Saab CEO Håkan Buskhe revealed this week that the company is exploring the idea of an Optional Manned Gripen (OMG). While believing that manned operations will still be needed for at least the next 40 years, Buskhe also recognizes that many “dull and dangerous” missions could be performed better by an unmanned aircraft. Using an OMG for such roles rather than acquiring another type of aircraft would, in essence, halve the logistics costs. OMGs could perhaps operate in a formation under the control of piloted aircraft.
Saab (Chalet A278, Static D146) head of aeronautics Lennart Sindahl outlined that an iterative approach would be adopted to develop optional manned capability. This would begin with basic altitude hold and waypoint navigation before increasing in complexity to the point where an unmanned Gripen could operate tactically with reference to a manned lead aircraft, or even undertake complex beyond visual range maneuvers. As with the planned carrier-capable Sea Gripen, further development of an OMG would require a customer to come on board to support the design and development effort.
New Eurofighter MD
The new managing director of Eurofighter said here yesterday that that the company must become leaner, more flexible and take decisions faster. CEO Alberto Gutierrez arrived 10 days ago from Spain and Airbus Military, where he was head of operations.
This week’s news from the partner countries concerns the Meteor Bvraam. On May 31, Germany became the last of the four to sign a production contract with MBDA, and Eurofighter signed a Meteor integration contract with the NATO Eurofighter and Tornado Management Agency (Netma) here at the Paris show. The partner air forces will go operational with the top-of-the-range air-air missile in 2016-17, according to Gutierrez.
The new boss said that Eurofighter (Chalet A262, Static D126) hopes to capture 25 percent of nearly 1,000 combat aircraft that are projected to be bought in the next decade. The current sales campaigns are in Korea (40 to 60 aircraft, best and final offers submitted), Kuwait, Qatar, and Malaysia.
JSF “Much Improved”
U.S. government procurement officials issued a “much improved” report on the state of the Lockheed Martin F-35 Lightning II stealth fighter program last week. The Pentagon’s Under Secretary for Acquisition, Technology and Logistics Frank Kendell said he was cautiously optimistic about increasing the production rate, although the flight test program was still only 40 percent complete. The focus is now on sustainment, Kendall said. “We’re attacking the life cycle costs and looking hard at bringing in competition,” he added.
In yesterday’s F-35 briefing here, Lockheed Martin v-p of program integration Steve O’Bryan said that the test program is now on schedule, following the revisions three years ago to what he admitted was previously “an over-optimistic plan.” The Block 2B software that provides initial warfighting capability was now in flight test. The first-life structural tests had been successfully completed. “We’ve done 4,500 flights and 8,000 hours, and 50 percent of these have been in the last 12 months,” he added. Further, “we’re on path to achieve an $85 million unit recurring flyaway price for the F-35A by 2020,” he reported.

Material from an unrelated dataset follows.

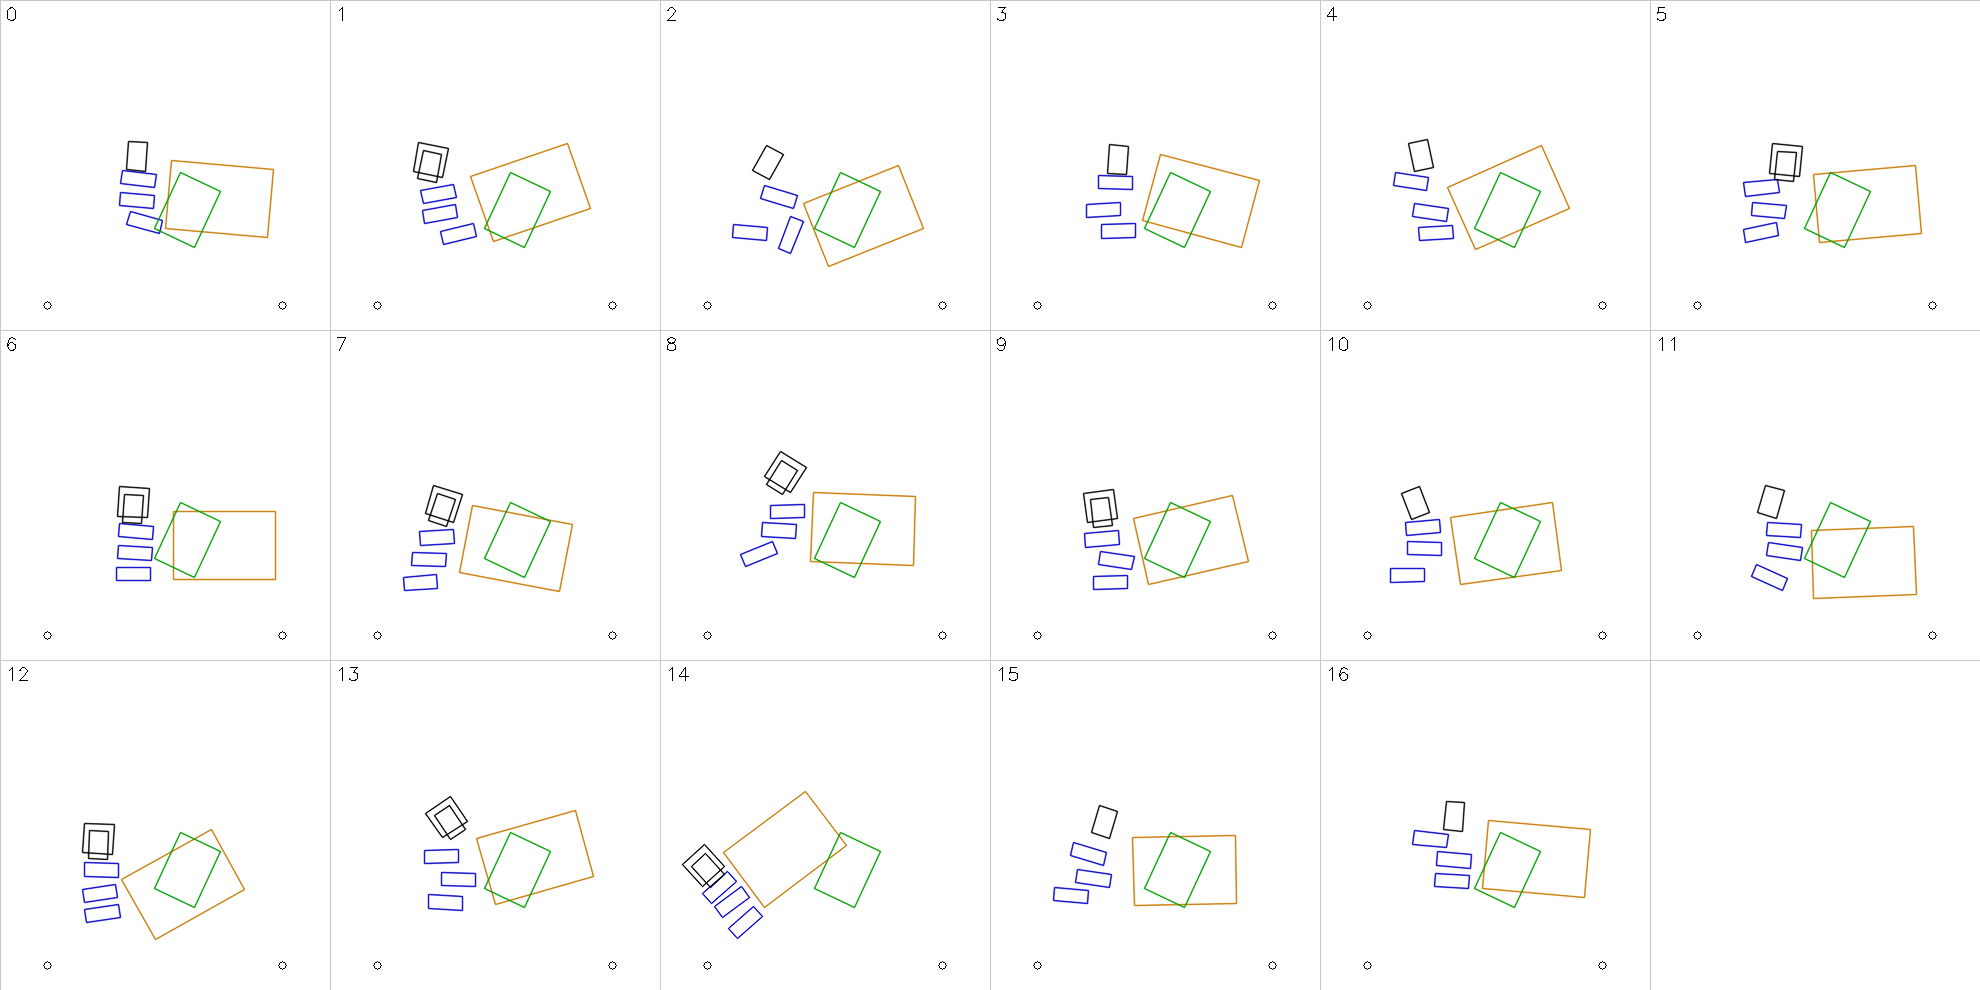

Here in Paris, Lockheed Martin signed a contract with AIM Norway for horizontal and vertical tails and inked an MoU with CAE for F-35 future training solutions. Level 1 partner BAE Systems signed a deal with Magellan Aerospace for horizontal tails and with Terma for carbon fiber tailskins. Two further signings with Dutch industry were pending as AIN’s last Paris Air Show News 2013 edition went to press.